(Fragmento del artículo "La fijación de la creencia" de Charles S. Peirce publicado en 1877)
En general sabemos cuándo queremos plantear una cuestión y cuándo queremos realizar un juicio, ya que hay una desemejanza entre la sensación de dudar y la de creer.
Pero esto no es todo lo que distingue la duda de la creencia. Hay una diferencia práctica. Nuestras creencias guían nuestros deseos y conforman nuestras acciones. Los "Asesinos", o seguidores del Viejo de la Montaña, solían a la más mínima orden lanzarse a la muerte, porque creían que la obediencia hacia él les garantizaba la felicidad perpetua. De haberlo puesto en duda no habrían actuado como lo hacían. Pasa lo mismo con toda creencia, según su grado. El sentimiento de creer es un indicativo más o menos seguro de que en nuestra naturaleza se ha establecido un cierto hábito que determinará nuestras acciones. La duda nunca tiene tal efecto.
No podemos tampoco pasar por alto una tercera diferencia. La duda es un estado de inquietud e insatisfacción del que luchamos por liberarnos y pasar a un estado de creencia; mientras que este último es un estado de tranquilidad y satisfacción que no deseamos eludir o cambiar por una creencia en otra cosa. Al contrario, nos aferramos tenazmente no meramente a creer, sino a creer precisamente lo que creemos.
La duda y la creencia tienen así efectos positivos en nosotros, aunque de tipo muy diferente. La creencia no nos hace actuar automáticamente, sino que nos sitúa en condiciones de actuar de determinada manera, dada cierta ocasión. La duda no tiene en lo más mínimo un tal efecto activo, sino que nos estimula a indagar hasta destruirla. Esto nos recuerda la irritación de un nervio y la acción refleja producida por ello; mientras que como análogo de la creencia en el sistema nervioso tenemos que referirnos a las llamadas asociaciones nerviosas –por ejemplo, a aquel hábito de los nervios a consecuencia del cual el aroma de un melocotón hace agua la boca.
El fin de la indagación
La irritación de la duda causa una lucha por alcanzar un estado de creencia. Llamaré a esta lucha indagación, aunque debo admitir que no es esta con frecuencia una designación muy adecuada.

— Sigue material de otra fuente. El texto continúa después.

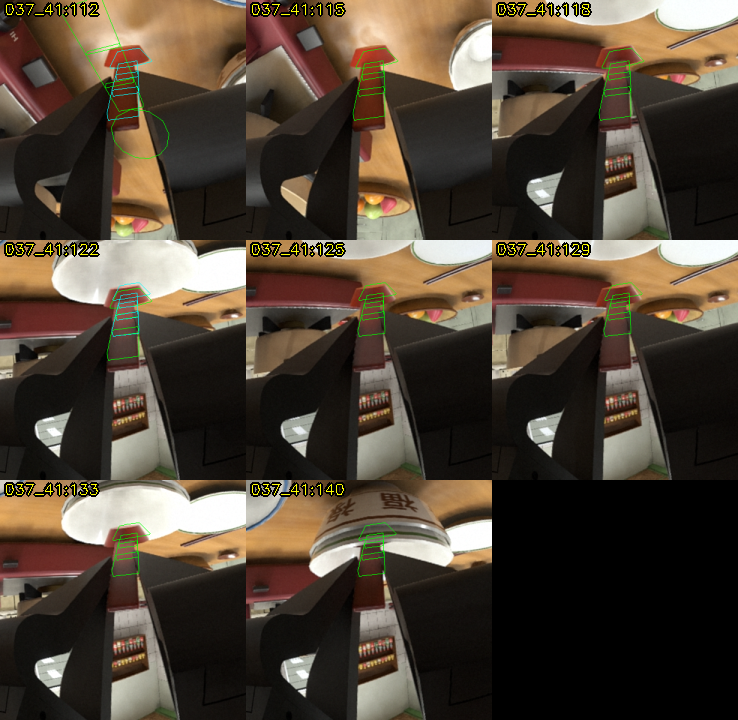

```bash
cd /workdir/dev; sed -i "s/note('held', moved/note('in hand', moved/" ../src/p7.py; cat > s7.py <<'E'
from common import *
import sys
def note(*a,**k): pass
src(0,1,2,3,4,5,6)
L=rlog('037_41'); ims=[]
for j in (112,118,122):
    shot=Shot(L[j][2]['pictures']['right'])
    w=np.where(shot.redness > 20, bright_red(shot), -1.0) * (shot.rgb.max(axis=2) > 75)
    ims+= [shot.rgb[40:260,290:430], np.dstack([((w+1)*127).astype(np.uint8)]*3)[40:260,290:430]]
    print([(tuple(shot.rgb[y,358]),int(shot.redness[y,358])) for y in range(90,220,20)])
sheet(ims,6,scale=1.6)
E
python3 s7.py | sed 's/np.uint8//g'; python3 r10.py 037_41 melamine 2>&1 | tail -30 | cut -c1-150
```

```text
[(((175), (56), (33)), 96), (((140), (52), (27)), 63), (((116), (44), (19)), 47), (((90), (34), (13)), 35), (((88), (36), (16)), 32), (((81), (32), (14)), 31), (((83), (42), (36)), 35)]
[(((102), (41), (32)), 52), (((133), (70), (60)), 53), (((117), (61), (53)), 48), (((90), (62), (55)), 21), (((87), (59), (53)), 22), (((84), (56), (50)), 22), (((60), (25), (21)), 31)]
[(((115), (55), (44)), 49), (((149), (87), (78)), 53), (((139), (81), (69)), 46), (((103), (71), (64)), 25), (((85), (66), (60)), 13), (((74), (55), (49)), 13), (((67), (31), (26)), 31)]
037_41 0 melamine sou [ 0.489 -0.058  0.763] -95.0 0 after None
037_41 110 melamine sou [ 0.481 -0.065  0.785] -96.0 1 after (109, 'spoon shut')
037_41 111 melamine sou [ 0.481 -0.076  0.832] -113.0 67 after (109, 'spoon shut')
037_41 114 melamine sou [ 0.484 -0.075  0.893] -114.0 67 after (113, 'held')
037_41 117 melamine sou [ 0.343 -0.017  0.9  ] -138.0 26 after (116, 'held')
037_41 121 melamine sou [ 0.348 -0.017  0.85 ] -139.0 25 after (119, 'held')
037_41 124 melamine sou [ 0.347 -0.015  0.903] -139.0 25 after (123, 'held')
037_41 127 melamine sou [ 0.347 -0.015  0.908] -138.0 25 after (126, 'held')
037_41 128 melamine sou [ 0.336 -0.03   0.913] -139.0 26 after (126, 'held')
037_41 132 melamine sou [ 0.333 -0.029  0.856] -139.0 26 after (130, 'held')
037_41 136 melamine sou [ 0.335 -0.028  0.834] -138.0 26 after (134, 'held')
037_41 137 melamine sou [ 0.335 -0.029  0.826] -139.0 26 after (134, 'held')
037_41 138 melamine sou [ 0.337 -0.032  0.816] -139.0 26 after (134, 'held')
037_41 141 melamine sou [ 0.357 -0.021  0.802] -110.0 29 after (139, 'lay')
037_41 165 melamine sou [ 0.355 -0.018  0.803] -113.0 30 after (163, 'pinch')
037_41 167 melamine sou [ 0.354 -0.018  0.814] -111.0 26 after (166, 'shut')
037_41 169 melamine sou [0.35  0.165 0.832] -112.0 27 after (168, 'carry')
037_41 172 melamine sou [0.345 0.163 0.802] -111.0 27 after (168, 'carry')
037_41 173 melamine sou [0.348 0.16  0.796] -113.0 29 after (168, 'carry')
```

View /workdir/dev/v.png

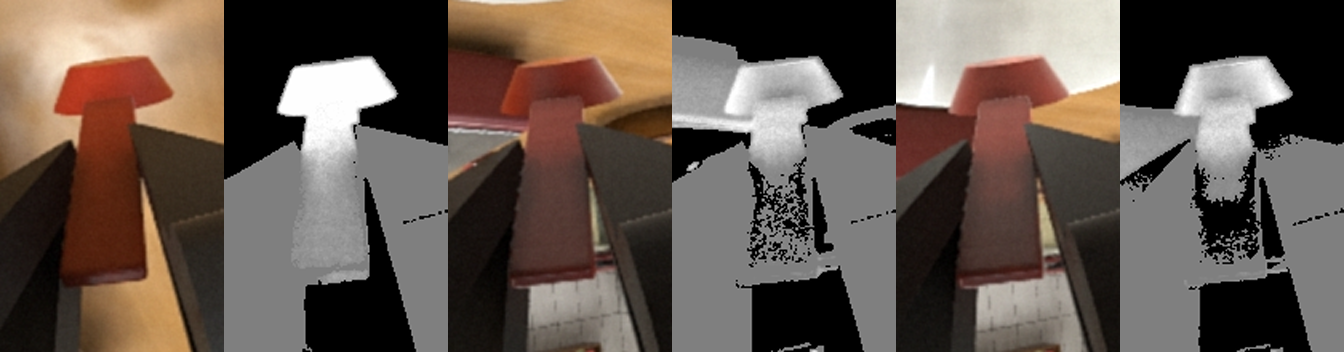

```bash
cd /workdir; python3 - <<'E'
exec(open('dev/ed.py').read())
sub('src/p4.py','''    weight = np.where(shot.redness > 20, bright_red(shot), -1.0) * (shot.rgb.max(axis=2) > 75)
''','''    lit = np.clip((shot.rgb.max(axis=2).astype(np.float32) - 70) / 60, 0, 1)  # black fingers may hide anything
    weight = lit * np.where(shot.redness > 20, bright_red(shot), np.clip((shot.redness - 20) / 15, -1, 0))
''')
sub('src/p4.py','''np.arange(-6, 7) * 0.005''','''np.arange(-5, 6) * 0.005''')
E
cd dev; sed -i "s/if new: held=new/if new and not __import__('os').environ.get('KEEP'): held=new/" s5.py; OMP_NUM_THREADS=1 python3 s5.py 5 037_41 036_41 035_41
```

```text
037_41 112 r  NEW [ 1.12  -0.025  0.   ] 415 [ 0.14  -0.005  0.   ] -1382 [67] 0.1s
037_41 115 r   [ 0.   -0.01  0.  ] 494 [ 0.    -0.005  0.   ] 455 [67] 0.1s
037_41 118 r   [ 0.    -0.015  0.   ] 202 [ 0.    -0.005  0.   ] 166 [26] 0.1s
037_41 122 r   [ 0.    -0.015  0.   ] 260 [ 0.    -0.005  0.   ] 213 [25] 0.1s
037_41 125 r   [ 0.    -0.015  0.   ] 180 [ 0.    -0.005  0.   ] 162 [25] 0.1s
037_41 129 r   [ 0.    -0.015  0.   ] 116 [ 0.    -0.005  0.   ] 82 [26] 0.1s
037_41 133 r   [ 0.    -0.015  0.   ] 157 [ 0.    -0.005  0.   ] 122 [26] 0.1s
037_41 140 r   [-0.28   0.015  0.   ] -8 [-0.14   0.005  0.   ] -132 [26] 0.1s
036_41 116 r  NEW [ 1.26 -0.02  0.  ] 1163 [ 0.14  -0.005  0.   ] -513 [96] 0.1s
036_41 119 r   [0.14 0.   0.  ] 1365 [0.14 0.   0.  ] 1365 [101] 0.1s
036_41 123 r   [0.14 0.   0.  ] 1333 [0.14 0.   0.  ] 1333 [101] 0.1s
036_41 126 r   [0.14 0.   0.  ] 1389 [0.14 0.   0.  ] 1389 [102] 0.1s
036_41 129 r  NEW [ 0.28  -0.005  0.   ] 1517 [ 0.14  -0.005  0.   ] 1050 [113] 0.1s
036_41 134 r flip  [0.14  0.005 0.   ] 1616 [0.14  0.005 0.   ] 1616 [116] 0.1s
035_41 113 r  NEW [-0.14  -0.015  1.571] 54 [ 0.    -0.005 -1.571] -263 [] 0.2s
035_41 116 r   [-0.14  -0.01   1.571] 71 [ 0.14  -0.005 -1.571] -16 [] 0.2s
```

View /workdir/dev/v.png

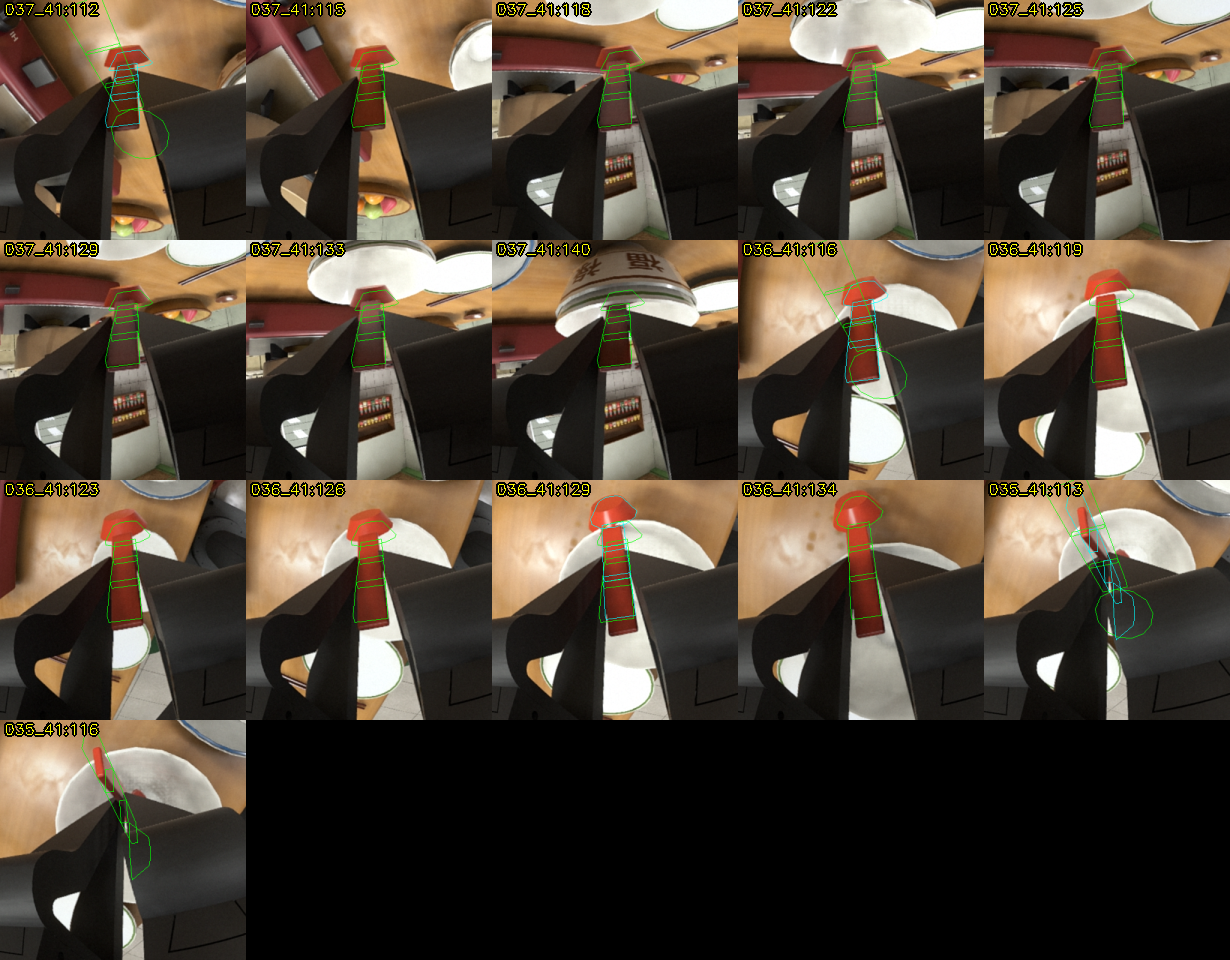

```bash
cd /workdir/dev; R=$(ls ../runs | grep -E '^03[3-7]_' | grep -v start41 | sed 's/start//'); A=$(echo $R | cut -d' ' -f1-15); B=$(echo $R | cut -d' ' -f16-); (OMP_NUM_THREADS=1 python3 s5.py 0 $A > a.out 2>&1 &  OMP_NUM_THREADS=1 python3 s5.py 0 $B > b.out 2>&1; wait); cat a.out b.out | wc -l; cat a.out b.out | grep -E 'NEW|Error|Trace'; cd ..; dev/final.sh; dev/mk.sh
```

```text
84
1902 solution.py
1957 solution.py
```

La irritación de la duda es el solo motivo inmediato de la lucha por alcanzar la creencia. Lo mejor ciertamente para nosotros es que nuestras creencias sean tales que verdaderamente puedan guiar nuestras acciones de modo que satisfagan nuestros deseos; y esta reflexión hará que rechacemos toda creencia que no parezca haber sido formada de manera tal que garantice este resultado. Pero sólo lo hará así creando una duda en lugar de aquella creencia. La lucha, por tanto, empieza con la duda y termina con el cese de la duda. De ahí que el solo objeto de la indagación sea el establecer la opinión. Podemos elucubrar sobre que estos no nos basta, y que lo que buscamos no es meramente una opinión, sino una opinión verdadera. Pero si sometemos a prueba esta elucubración se probará como carente de base; pues tan pronto como alcanzamos un acreencia firme nos sentimos totalmente satisfechos, con independencia de que sea verdadera o falsa. Y está claro que nuestro objeto no puede ser nada que esté fuera de la esfera de nuestro conocimiento, pues nada que no afecte a la mente puede ser motivo de esfuerzo mental. Lo máximo que se puede afirmar es que buscamos una creencia que pensaremos que es verdadera. Pero que es verdadera lo pensamos de cada una de nuestras creencias, y, en efecto, el afirmarlo es una mera tautología.
Que el establecimiento de opinión es el solo fin de la indagación es una muy importante proposición. Hace desaparecer automáticamente diversos conceptos vagos y erróneos de prueba. Podemos señalar aquí unos pocos.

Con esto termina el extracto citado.